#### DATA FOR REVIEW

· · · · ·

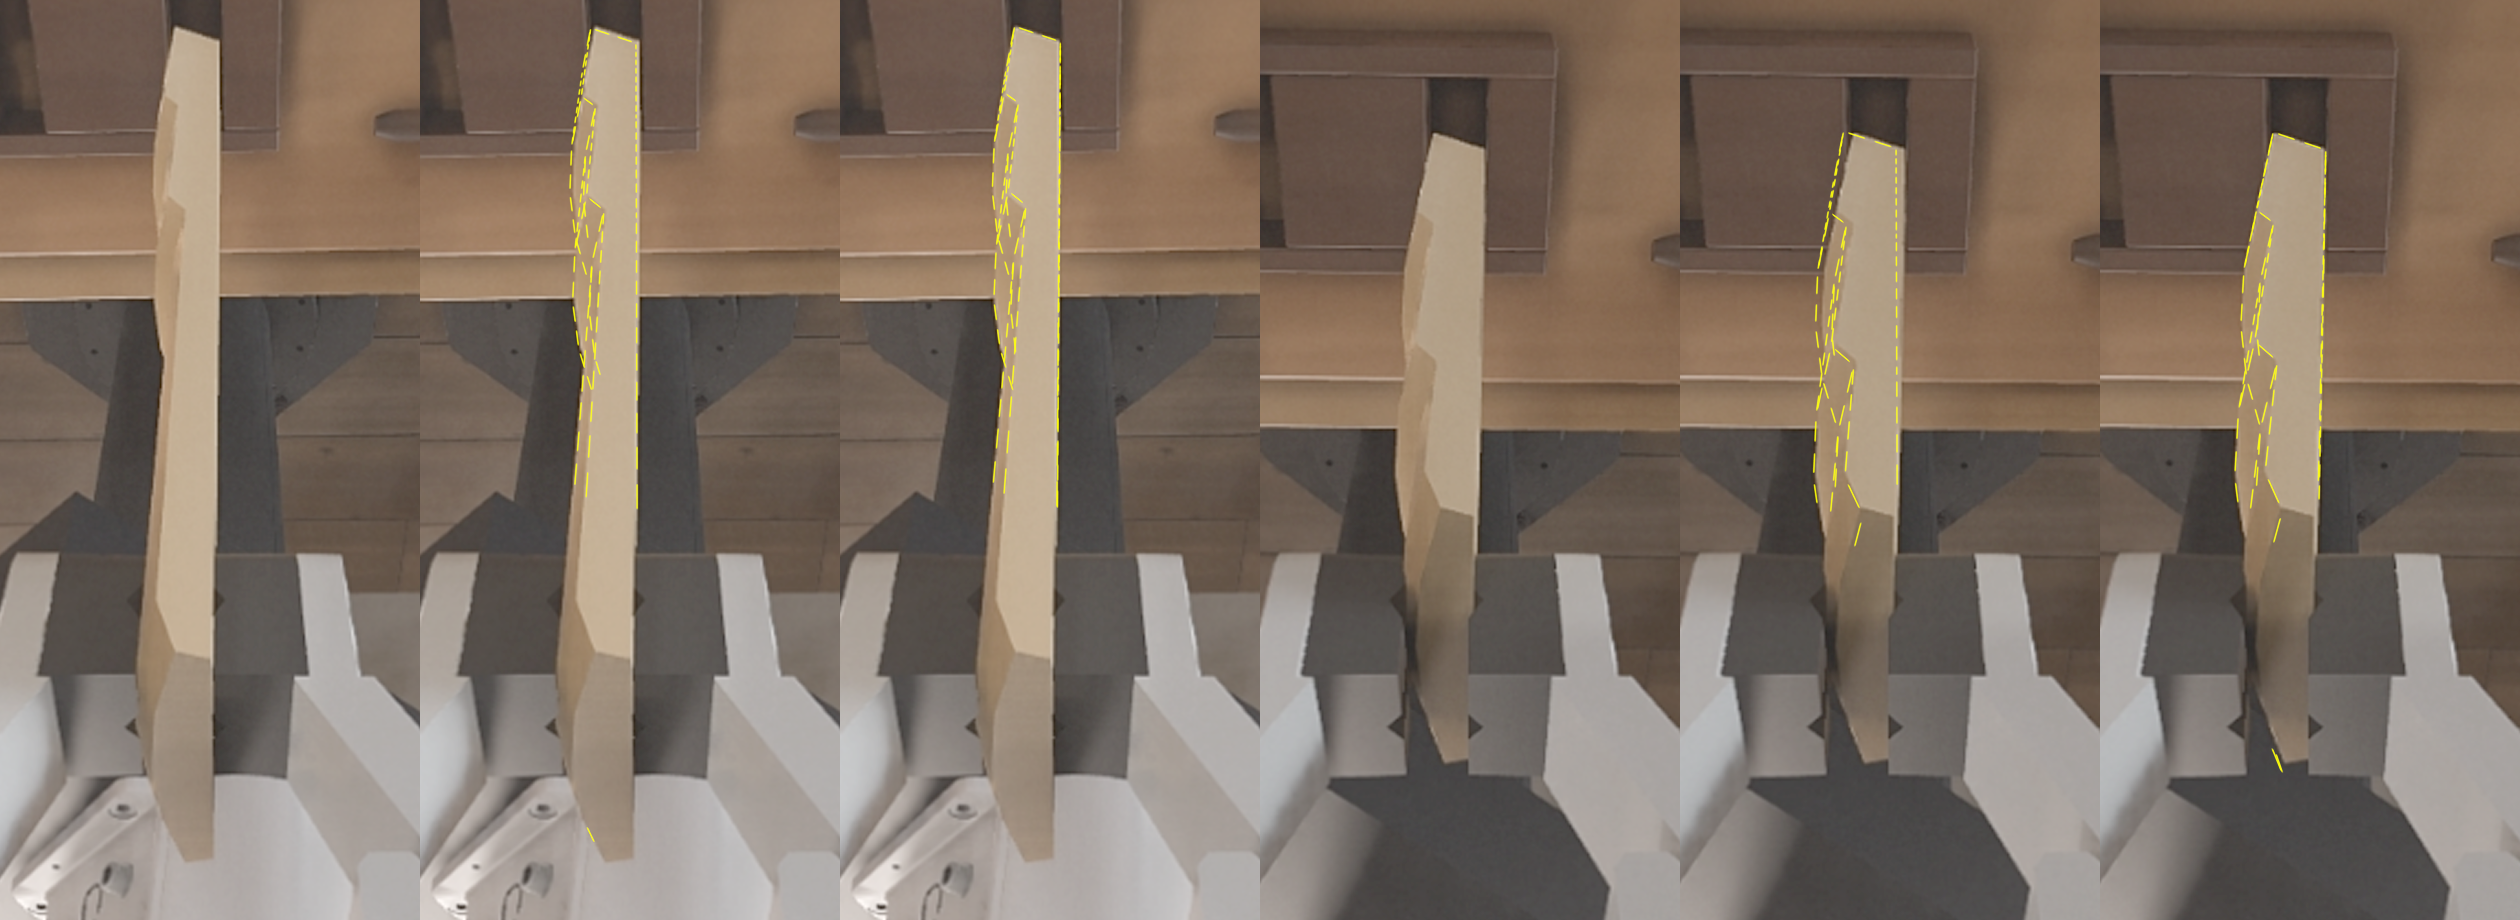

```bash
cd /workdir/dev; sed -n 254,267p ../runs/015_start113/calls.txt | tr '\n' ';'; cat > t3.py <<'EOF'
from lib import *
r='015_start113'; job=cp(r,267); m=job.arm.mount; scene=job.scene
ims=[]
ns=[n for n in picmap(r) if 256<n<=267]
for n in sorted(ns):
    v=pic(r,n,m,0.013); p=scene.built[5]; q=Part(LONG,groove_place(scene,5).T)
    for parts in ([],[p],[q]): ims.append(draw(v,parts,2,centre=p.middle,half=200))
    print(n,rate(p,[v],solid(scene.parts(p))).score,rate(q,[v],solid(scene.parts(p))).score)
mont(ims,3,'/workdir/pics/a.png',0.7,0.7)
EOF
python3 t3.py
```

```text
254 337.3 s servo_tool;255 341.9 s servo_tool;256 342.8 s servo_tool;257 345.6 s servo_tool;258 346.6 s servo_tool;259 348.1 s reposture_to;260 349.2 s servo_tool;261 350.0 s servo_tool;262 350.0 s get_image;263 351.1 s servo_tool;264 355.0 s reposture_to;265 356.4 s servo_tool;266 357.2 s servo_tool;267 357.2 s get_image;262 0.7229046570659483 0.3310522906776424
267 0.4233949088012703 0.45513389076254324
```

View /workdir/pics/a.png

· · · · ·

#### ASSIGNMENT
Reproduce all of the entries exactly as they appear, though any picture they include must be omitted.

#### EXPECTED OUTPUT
```bash
cd /workdir/dev; sed -n 254,267p ../runs/015_start113/calls.txt | tr '\n' ';'; cat > t3.py <<'EOF'
from lib import *
r='015_start113'; job=cp(r,267); m=job.arm.mount; scene=job.scene
ims=[]
ns=[n for n in picmap(r) if 256<n<=267]
for n in sorted(ns):
    v=pic(r,n,m,0.013); p=scene.built[5]; q=Part(LONG,groove_place(scene,5).T)
    for parts in ([],[p],[q]): ims.append(draw(v,parts,2,centre=p.middle,half=200))
    print(n,rate(p,[v],solid(scene.parts(p))).score,rate(q,[v],solid(scene.parts(p))).score)
mont(ims,3,'/workdir/pics/a.png',0.7,0.7)
EOF
python3 t3.py
```

```text
254 337.3 s servo_tool;255 341.9 s servo_tool;256 342.8 s servo_tool;257 345.6 s servo_tool;258 346.6 s servo_tool;259 348.1 s reposture_to;260 349.2 s servo_tool;261 350.0 s servo_tool;262 350.0 s get_image;263 351.1 s servo_tool;264 355.0 s reposture_to;265 356.4 s servo_tool;266 357.2 s servo_tool;267 357.2 s get_image;262 0.7229046570659483 0.3310522906776424
267 0.4233949088012703 0.45513389076254324
```

View /workdir/pics/a.png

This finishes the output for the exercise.